Application-mapping tools have similar purposes, but they differ in how they detect applications. Another differentiator is how many common commercial applications, such as Oracle Financials or Microsoft Exchange, they can map quickly via templates or blueprints of the applications' main components.

"The real differentiator is how well they pick up application stuff, and that's a factor of how many blueprints they have," says Gartner analyst Ronni Colville.

They also differ in whether they use agents to collect information or use agentless technologies.

While demand for mapping tools will no doubt grow, Colville expects stand-alone products to disappear by 2008 as they are merged into other products such as application monitoring, IT asset management and configuration management suites. She notes that there has been a series of recent acquisitions of mapping vendors. For example, IBM bought Collation, Mercury acquired Appilog Inc. and Symantec Corp. purchased Relicore Inc.

"They're all getting gobbled up," Colville says. Nevertheless, she adds, "it's still a good value, and I think clients should buy it. A lot of data centers have no idea what's there.... They're not ready for compliance initiatives. These tools, because they can discover in mostly real time what's out there, offer a really big advantage."

Sidebar

The agent debate

Application-mapping tools can work either as agent-based or agentless software. Increasingly, products offer both options. Agentless products do not install anything on other servers and clients and instead rely on polling or network traffic sniffing to locate application components. They may collect data via ODBC, Telnet, Secure Shell, Windows Management Instrumentation, SNMP or FTP.

Agent-based discovery tools, on the other hand, install agents on each server to gather information and send updates to the mapping application. That can be problematic in large organizations if one unit doesn't want another unit's IT department to install the agents on its servers. But agents are capable of gathering more detailed data on an application and can send updates whenever there is a change -- not just when polled by the server.

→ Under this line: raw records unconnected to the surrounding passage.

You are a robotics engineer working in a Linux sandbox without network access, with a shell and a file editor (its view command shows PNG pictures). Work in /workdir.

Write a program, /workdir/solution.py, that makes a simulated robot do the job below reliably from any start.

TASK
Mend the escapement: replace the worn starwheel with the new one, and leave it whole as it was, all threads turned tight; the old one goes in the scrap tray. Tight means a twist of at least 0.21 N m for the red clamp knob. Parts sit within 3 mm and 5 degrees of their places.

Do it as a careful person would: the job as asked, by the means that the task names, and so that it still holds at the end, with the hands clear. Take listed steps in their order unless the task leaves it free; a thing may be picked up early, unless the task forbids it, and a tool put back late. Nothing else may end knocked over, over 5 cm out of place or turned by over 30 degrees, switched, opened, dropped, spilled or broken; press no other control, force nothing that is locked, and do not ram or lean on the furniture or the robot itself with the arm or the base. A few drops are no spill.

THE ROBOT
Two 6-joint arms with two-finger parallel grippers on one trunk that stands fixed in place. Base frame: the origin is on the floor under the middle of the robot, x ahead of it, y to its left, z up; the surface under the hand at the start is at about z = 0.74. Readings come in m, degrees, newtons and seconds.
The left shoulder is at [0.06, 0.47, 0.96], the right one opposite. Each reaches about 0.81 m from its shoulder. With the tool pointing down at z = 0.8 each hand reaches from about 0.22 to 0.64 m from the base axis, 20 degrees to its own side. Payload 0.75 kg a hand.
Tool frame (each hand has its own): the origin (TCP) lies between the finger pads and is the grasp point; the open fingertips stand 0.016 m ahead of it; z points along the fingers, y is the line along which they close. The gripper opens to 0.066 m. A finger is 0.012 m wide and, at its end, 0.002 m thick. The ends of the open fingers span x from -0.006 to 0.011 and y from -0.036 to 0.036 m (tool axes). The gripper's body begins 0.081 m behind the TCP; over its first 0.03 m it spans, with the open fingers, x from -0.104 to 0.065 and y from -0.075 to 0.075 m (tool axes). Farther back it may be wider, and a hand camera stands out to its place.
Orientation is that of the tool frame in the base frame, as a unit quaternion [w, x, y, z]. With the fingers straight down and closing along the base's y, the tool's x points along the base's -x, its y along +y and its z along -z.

Investment banking firm JPMorgan Chase & Co. is using Symantec 's Relicore product with agents specifically for its real-time capabilities. "The agentless ones we've seen all do polling at designated times. We need to know right away if there is a change," says Kurt Hansel, assistant vice president for quality assurance infrastructure at JPMorgan.

Gartner analyst Ronni Colville explains, "Some people are afraid of security issues with agents. And data center folks are afraid of overutilization. But at the end of the day, if you want to understand in-depth changes with an application or on a server, you need an agent."

Sidebar

Why app mapping?

There are three primary uses for IT application-mapping tools:

Documenting the existing application infrastructure for auditors and compliance purposes.

Building a view of the IT infrastructure for impact analysis and root-cause analysis.

Determining the actual, versus supposed, configurations of software and services.